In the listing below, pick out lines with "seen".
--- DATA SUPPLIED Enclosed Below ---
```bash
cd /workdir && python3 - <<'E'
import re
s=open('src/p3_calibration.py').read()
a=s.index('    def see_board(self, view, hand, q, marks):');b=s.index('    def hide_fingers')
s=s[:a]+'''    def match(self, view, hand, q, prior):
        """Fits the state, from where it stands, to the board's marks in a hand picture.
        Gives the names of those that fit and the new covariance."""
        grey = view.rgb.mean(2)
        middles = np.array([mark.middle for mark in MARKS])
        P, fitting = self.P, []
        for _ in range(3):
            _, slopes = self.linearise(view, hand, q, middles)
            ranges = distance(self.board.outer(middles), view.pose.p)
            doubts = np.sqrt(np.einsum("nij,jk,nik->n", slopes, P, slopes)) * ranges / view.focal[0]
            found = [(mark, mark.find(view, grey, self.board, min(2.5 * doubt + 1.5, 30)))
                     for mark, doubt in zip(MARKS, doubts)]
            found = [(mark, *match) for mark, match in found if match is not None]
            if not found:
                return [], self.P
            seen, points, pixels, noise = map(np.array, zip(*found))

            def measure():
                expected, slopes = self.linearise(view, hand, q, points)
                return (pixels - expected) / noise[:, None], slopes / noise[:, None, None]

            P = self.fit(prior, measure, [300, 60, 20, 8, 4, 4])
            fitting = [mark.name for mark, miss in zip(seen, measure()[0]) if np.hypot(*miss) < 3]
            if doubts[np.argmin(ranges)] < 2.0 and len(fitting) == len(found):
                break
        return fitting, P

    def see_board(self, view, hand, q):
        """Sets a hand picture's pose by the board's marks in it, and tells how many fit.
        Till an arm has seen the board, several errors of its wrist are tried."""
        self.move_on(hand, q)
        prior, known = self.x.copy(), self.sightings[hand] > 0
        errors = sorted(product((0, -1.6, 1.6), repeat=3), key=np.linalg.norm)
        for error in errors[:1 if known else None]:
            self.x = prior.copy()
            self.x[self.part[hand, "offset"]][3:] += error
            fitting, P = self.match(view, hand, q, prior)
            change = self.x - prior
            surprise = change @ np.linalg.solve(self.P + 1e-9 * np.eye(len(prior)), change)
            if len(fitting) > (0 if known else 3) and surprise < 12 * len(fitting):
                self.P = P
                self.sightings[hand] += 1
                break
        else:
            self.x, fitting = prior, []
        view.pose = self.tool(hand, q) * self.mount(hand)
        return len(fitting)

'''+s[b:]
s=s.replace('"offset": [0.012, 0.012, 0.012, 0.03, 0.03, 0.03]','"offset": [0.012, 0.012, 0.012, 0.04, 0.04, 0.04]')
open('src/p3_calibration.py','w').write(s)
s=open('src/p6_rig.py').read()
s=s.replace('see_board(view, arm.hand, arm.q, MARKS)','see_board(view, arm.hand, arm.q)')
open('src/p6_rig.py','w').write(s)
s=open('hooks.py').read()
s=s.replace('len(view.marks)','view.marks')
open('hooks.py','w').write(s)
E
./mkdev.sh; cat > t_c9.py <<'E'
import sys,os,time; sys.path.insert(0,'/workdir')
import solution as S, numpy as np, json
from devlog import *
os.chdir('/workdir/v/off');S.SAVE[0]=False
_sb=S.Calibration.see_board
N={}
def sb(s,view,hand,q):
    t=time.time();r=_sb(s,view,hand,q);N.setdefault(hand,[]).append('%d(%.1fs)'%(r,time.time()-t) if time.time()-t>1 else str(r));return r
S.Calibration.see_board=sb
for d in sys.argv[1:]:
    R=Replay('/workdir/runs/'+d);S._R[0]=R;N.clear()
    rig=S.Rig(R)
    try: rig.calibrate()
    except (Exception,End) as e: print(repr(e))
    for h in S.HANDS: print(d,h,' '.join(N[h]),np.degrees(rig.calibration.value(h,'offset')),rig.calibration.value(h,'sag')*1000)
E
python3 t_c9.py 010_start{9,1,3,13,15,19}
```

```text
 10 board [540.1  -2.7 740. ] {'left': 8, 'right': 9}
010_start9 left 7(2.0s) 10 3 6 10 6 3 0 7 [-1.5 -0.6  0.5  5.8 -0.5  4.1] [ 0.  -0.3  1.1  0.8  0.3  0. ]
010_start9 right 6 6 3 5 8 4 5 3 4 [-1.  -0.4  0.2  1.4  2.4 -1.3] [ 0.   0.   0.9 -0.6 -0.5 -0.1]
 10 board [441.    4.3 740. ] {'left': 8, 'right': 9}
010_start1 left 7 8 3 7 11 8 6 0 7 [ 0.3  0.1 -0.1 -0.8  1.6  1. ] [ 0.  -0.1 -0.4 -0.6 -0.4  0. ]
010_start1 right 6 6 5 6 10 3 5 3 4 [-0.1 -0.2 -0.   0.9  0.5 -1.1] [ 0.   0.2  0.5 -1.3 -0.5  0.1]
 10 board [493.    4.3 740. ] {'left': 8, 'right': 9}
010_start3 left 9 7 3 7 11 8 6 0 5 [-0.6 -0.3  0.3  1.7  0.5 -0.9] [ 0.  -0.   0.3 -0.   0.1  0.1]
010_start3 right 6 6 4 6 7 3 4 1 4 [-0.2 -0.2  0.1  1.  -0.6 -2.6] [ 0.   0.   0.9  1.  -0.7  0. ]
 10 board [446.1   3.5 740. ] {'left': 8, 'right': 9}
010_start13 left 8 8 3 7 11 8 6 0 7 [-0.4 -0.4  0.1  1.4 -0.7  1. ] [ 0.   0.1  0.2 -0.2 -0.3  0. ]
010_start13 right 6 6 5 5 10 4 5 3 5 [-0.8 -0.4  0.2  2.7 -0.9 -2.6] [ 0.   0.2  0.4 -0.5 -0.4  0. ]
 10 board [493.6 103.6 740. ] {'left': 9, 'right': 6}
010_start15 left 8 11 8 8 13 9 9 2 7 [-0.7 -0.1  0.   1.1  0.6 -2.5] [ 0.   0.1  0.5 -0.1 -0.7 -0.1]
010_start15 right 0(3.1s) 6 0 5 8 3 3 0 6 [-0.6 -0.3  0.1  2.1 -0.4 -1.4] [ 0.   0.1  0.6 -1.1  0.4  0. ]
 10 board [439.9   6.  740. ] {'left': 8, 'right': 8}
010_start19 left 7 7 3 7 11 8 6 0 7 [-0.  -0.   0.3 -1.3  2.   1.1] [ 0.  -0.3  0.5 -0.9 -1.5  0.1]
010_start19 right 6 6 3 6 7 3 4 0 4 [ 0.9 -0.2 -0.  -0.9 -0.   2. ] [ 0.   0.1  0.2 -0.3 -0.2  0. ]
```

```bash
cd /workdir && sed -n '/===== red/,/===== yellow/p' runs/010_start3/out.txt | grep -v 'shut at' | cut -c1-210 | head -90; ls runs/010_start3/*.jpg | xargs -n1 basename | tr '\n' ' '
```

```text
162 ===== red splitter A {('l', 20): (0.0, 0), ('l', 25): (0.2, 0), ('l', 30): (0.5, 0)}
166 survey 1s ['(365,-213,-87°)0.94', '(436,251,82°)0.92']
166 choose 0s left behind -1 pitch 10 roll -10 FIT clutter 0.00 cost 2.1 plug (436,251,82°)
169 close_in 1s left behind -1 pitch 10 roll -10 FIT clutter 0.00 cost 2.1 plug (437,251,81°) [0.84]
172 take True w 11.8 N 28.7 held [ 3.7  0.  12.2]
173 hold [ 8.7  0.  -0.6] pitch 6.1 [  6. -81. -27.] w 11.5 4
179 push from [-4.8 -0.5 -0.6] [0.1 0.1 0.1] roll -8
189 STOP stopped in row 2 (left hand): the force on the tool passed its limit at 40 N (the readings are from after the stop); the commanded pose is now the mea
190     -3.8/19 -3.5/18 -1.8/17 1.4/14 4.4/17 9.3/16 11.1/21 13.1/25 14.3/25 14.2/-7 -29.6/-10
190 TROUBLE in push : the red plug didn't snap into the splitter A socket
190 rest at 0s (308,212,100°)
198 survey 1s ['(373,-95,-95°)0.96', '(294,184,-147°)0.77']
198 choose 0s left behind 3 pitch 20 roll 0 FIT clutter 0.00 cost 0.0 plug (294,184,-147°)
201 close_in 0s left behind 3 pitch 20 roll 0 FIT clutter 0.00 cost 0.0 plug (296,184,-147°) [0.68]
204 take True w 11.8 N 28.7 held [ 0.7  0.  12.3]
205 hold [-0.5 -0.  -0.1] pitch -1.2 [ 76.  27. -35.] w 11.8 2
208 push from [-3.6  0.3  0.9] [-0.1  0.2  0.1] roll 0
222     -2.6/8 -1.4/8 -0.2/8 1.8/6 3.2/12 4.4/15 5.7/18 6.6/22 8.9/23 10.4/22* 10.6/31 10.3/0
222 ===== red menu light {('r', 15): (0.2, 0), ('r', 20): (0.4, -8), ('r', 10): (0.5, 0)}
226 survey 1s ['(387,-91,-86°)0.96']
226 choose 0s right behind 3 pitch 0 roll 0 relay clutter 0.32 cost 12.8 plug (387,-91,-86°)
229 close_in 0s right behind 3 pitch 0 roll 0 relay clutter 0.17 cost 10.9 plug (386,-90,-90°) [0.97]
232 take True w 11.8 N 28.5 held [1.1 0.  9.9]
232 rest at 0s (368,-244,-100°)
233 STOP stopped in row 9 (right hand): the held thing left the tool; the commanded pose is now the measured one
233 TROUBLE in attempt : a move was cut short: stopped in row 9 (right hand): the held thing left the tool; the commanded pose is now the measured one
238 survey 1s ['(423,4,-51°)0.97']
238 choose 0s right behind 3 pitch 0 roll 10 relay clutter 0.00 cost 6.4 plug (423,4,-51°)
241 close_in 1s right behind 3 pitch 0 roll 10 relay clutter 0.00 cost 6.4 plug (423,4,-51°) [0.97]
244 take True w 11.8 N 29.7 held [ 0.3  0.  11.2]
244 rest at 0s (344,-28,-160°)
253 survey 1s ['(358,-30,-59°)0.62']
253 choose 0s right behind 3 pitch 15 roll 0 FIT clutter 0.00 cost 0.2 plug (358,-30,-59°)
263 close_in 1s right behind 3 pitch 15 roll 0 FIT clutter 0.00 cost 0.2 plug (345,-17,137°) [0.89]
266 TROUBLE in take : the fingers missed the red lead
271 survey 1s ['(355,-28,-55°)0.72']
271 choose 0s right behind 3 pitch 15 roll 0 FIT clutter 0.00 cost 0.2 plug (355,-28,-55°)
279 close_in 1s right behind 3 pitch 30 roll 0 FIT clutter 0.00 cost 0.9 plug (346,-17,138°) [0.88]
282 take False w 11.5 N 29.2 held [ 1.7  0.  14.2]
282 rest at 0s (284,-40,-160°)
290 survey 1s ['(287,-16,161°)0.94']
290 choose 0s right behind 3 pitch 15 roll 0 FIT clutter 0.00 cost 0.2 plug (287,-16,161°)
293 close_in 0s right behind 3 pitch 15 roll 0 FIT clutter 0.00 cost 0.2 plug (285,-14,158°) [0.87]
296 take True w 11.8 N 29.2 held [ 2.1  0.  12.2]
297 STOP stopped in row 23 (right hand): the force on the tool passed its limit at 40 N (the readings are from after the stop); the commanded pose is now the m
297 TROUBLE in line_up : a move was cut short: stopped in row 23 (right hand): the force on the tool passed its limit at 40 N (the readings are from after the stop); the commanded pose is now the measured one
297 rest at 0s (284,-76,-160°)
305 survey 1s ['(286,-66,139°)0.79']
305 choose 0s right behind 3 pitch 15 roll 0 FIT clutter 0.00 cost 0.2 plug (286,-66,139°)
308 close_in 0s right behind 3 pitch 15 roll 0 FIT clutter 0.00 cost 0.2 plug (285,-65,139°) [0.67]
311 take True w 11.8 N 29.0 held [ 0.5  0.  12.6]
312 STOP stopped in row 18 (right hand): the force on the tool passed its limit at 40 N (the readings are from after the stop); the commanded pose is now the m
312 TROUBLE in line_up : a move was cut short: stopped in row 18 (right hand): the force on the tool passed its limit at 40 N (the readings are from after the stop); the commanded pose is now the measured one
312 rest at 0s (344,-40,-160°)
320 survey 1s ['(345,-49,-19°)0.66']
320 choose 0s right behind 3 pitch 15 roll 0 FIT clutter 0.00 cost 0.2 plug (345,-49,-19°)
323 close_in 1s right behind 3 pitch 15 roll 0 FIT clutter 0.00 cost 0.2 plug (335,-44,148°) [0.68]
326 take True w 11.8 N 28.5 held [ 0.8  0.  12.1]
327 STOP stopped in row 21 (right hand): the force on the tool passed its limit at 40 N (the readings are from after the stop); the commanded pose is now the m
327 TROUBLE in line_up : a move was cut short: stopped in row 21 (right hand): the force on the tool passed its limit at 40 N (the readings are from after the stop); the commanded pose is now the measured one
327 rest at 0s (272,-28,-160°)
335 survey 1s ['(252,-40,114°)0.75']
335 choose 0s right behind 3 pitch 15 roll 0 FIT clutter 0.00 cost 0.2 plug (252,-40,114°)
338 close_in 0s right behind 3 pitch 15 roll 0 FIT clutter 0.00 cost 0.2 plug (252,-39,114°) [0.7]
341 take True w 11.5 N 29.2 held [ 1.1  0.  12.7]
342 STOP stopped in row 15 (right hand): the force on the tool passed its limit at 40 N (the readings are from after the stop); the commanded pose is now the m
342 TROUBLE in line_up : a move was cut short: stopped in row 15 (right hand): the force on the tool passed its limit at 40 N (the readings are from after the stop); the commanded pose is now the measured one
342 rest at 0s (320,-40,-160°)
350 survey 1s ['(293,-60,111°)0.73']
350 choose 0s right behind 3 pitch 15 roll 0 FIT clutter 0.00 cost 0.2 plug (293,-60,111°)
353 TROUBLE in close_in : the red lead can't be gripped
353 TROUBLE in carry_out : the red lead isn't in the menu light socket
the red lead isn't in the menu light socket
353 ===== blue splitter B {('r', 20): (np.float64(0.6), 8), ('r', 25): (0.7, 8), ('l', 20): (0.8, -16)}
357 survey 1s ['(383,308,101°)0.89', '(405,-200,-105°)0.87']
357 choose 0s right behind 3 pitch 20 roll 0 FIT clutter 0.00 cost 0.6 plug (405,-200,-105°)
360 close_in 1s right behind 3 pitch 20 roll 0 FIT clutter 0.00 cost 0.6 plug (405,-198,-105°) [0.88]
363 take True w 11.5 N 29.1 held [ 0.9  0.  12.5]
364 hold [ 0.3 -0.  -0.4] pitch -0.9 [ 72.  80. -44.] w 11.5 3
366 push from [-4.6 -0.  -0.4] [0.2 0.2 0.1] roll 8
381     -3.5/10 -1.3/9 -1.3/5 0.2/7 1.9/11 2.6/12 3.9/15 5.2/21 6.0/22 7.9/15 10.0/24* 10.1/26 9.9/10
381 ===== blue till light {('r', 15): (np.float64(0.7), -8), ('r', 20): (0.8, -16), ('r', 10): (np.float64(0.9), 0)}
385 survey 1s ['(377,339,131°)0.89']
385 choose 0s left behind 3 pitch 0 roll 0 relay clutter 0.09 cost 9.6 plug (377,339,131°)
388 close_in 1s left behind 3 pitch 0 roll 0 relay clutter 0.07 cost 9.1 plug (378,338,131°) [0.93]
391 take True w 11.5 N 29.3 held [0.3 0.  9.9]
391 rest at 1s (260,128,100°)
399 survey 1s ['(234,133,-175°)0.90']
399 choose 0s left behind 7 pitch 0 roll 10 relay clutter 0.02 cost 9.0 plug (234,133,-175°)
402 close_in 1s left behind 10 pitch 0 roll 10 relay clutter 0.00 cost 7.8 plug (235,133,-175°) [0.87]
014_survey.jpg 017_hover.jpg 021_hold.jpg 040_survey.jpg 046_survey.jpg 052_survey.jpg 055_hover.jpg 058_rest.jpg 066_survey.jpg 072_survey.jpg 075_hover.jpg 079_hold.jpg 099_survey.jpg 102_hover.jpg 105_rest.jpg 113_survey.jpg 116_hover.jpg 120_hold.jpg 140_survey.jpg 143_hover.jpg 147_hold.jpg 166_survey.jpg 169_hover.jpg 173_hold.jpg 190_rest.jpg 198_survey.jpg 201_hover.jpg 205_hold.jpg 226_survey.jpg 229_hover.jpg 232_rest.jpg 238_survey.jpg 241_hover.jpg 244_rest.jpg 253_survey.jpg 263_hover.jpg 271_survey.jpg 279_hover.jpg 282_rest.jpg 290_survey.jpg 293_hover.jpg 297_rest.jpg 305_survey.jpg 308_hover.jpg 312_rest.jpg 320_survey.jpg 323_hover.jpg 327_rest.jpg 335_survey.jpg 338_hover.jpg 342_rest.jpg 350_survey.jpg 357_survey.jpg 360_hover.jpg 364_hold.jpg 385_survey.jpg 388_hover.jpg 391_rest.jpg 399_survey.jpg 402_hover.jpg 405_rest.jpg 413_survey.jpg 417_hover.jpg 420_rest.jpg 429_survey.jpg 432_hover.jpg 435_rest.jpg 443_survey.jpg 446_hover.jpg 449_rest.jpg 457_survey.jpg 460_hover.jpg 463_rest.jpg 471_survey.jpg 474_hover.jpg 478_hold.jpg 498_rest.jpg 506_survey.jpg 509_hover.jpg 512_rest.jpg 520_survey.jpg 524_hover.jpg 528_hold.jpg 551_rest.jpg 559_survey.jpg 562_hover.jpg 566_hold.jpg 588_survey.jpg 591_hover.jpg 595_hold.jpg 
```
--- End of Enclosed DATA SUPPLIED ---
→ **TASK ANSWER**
            seen, points, pixels, noise = map(np.array, zip(*found))
            fitting = [mark.name for mark, miss in zip(seen, measure()[0]) if np.hypot(*miss) < 3]
        Till an arm has seen the board, several errors of its wrist are tried."""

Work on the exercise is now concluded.